Though what is it that makes emojis such a key growth area? The primary reason, without sounding cliché, is that it really does SPEAK to us. While the science behind emojis is still emerging, there is a building forum of evidence that shows that emoji tells us things that words cannot. Also, in a busy world of limited time and patience, this little picture can sum up a whole story with the strategic click of a button (take for example tennis star Andy Murray, who described his whole wedding day using only emojis).
Context is a key factor in understanding communication, and in an online world where context of words is easily lost, emojis allow us to hit the context nail on the head, all in one little picture. That being said, we must also beware of context in emoji use, there is still a highly varying perception of many emoji or emoticon meanings, as well as technical issues between platforms and providers.
Finally, one of the key, and most interesting recent findings, is that viewing emojis or emoticons can actually impact our mood when we see them. They can activate certain parts of the brain that not only create a change in feelings, but cause us to actually mimic the image we are viewing.
Emotional interaction is a strong form of real communication, and emojis allow us to clearly express our feelings and engage with people in a short and sincere way. With such a focus on communication and real interaction as successful components of business, there are strong lines we can draw between this science and how we then use emojis to create growth.

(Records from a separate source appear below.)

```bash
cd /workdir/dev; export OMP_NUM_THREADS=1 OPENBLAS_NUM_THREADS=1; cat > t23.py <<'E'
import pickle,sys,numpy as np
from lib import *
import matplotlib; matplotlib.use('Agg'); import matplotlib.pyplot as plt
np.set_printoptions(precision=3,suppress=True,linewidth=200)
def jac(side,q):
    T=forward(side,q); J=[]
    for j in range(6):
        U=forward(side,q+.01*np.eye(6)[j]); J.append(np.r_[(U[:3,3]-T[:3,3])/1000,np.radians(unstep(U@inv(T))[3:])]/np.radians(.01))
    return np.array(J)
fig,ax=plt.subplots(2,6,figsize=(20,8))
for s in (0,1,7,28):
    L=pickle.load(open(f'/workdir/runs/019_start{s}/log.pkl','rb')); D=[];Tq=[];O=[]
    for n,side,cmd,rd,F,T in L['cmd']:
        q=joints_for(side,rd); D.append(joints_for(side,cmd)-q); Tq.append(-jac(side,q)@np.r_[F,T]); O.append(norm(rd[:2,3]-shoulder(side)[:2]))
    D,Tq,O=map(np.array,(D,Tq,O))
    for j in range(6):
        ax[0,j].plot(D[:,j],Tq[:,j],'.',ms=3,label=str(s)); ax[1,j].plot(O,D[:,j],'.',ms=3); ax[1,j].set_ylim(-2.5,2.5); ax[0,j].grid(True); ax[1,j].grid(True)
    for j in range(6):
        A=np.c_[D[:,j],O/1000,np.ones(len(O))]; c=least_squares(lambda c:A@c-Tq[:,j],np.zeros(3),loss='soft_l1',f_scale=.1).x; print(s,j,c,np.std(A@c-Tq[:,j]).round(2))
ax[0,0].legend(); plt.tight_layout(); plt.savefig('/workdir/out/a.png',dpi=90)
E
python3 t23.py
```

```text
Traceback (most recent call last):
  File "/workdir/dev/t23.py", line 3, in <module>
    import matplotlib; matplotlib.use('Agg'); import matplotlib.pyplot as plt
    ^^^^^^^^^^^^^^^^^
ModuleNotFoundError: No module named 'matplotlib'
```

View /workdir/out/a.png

So how do we bring this background science across into our everyday, targeted communication mechanisms? While testing of emoji use is still in its relative infancy, a good place to begin is an already relatively well-tested subject, being emoji use in email communication. Email subjects are a great example, as they require a short burst of attractive information, enough to force the recipient to choose, open, and then read the content you have sent. So far, a majority of the testing on this topic is telling us to get cracking on emoji use in emails.
There are some key points on emoji use in online communications, being:
Interestingly, another recent study found that the use of emoji was considered positive and well-accepted for both formal and social emails, however perhaps it is still worth erring on the side of caution with more formal audiences for now.

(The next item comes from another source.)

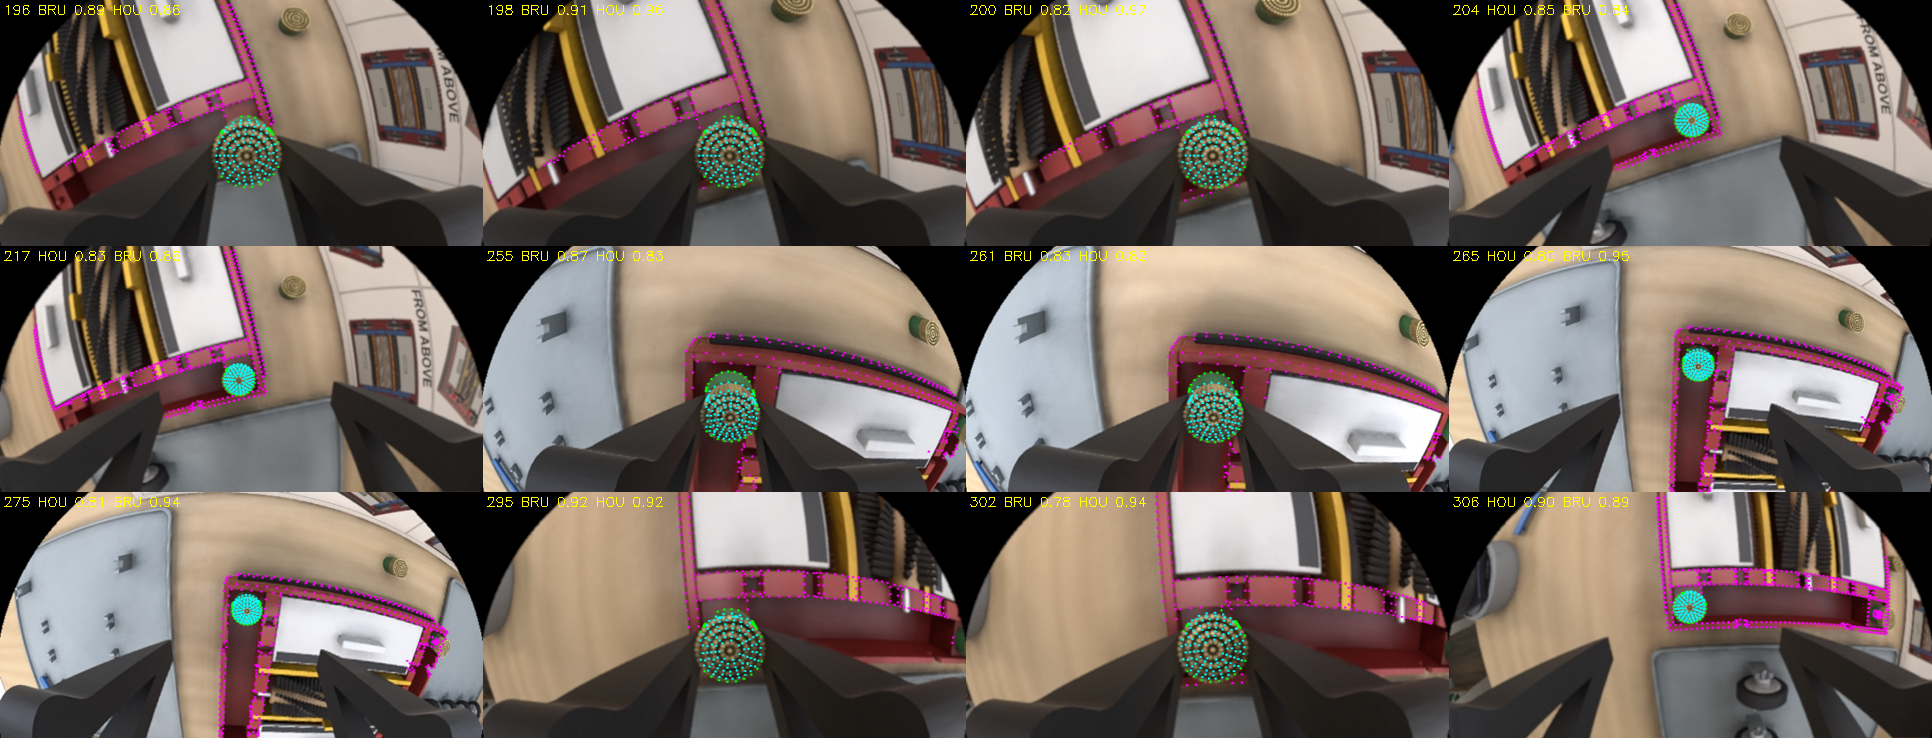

While on this topic, it is worthwhile considering potential issues relating to mediums such as blog headings, as such use may actually decrease your traffic, due to technical platform confusion.
While it may seem like a no-brainer, the acceptance of emoji use is not as cut and dry as one may believe. Once considered the domain of teenage girls, recent testing has completely blown this idea out of the water, with emoji user demographics actually spread quite evenly, although the female gender still shows higher rates of use. Some tests have even found acceptance rates higher in the over-45 age range.
So if this is the case, then how do we identify the right or wrong audience? Well, we can run our own small initial tests, splitting use and non-use to different recipients. Or we can identify the attractiveness of emoji use as explored above, and weigh the relevance of it in relation to our content. The do-not-bombard rule is still applicable here, remain strategic and understand the meaning of the emoji and the audience that you have identified.
Also, pay high attention to the type of emoji you use, and just how it will be perceived and accepted by different audiences. There is no shortage of emoji perception testing across all demographics to assist you.
An Emerging Emoji Future
As the language of emoji grows, so to does its advance into the wider world of marketing and advertising. The use of emoji in advertising products online continues to expand, probably down to the fact that they are simply effective. Click rates and attention time significantly increase when emojis are in play.
McDonalds, for example, recently undertook a campaign using emojis as their only form of communication. In reverse, Twitter is opening the door to advertisers targeting customers based on the user’s emoji use (think of Dominos targeting Twitter users who often tweet the pizza emoticon). On top of this, it’s key to remember the ‘identifying’ nature of emoji. Google plan to release new emoji that focus on gender equality, portraying women in a variety of roles and situations.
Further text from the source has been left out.